La parenthèse enchantée des États-Unis s’est refermée à New York en décembre. L’aventure a repris son cours dans la foulée en Amérique du Sud, par le Chili, puis l’Argentine, jusqu’en mars 2022, malgré les mises en garde des services consulaires concernant la région chilienne du Biobio secouée par des violences entre communautés. Fausse alerte. «Tout au long de mon tour du monde, je ne me suis jamais sentie en danger», assure la Normande dotée d’un sacré sang-froid. Alors en mission au Nigeria, elle soudoyait son garde du corps avec un bakchich pour pouvoir aller courir seule… La baroudeuse a quand même eu le droit à quelques sueurs froides, juste avant d’aller affronter la cordillère des Andes, par exemple, lorsqu’une alerte tsunami a été lancée.

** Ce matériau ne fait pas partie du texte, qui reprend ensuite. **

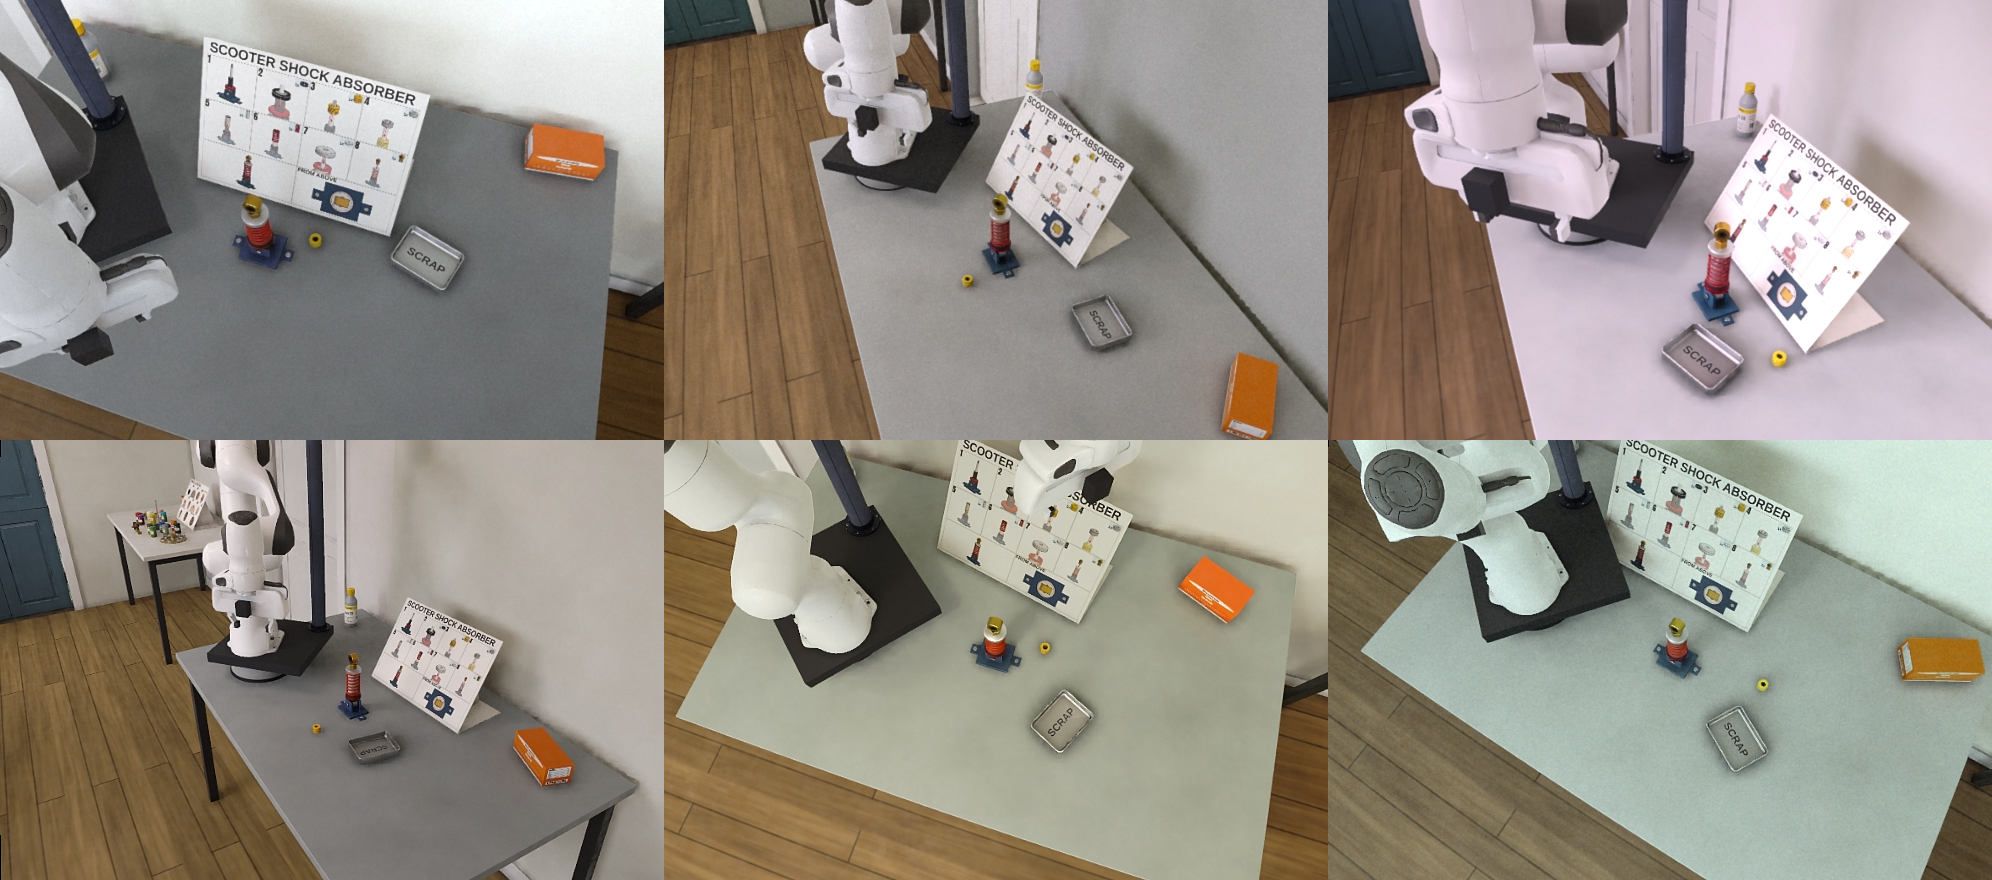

Une autre frayeur a failli gâcher la fin de son incroyable odyssée s’achevant par la traversée de l’Australie. À quelques jours de rejoindre Sydney… elle a contracté le Covid. Un comble, alors qu’elle était passée entre les mailles du filet pendant près de 30.000 kilomètres. Pas question d’arriver au point final avec du retard. Au pays des kangourous, Marie Leautey a serré les dents, laissé les derniers symptômes disparaître pour tomber dans les bras de ses amis et de la centaine de personnes venues l’encourager en agitant de petits drapeaux tricolores sur la ligne d’arrivée. Pour accomplir son rêve, seize paires de chaussures auront été nécessaires, ainsi que deux poussettes. La première a rendu l’âme au bout de 17.000 km.

«Ça doit aussi être un record du monde, non?», rit-elle. Et la seconde? «Je l’ai donnée à une organisation caritative, mais je regrette un peu, parfois. J’y étais attachée, car elle m’a protégée…», avoue-t-elle, avant de conclure, philosophe, en évoquant une douloureuse blessure de femme: «Mais c’est bien comme ça aussi. J’espère qu’elle transporte un enfant, aujourd’hui. Celui qui n’a pas pu faire le tour du monde avec moi.»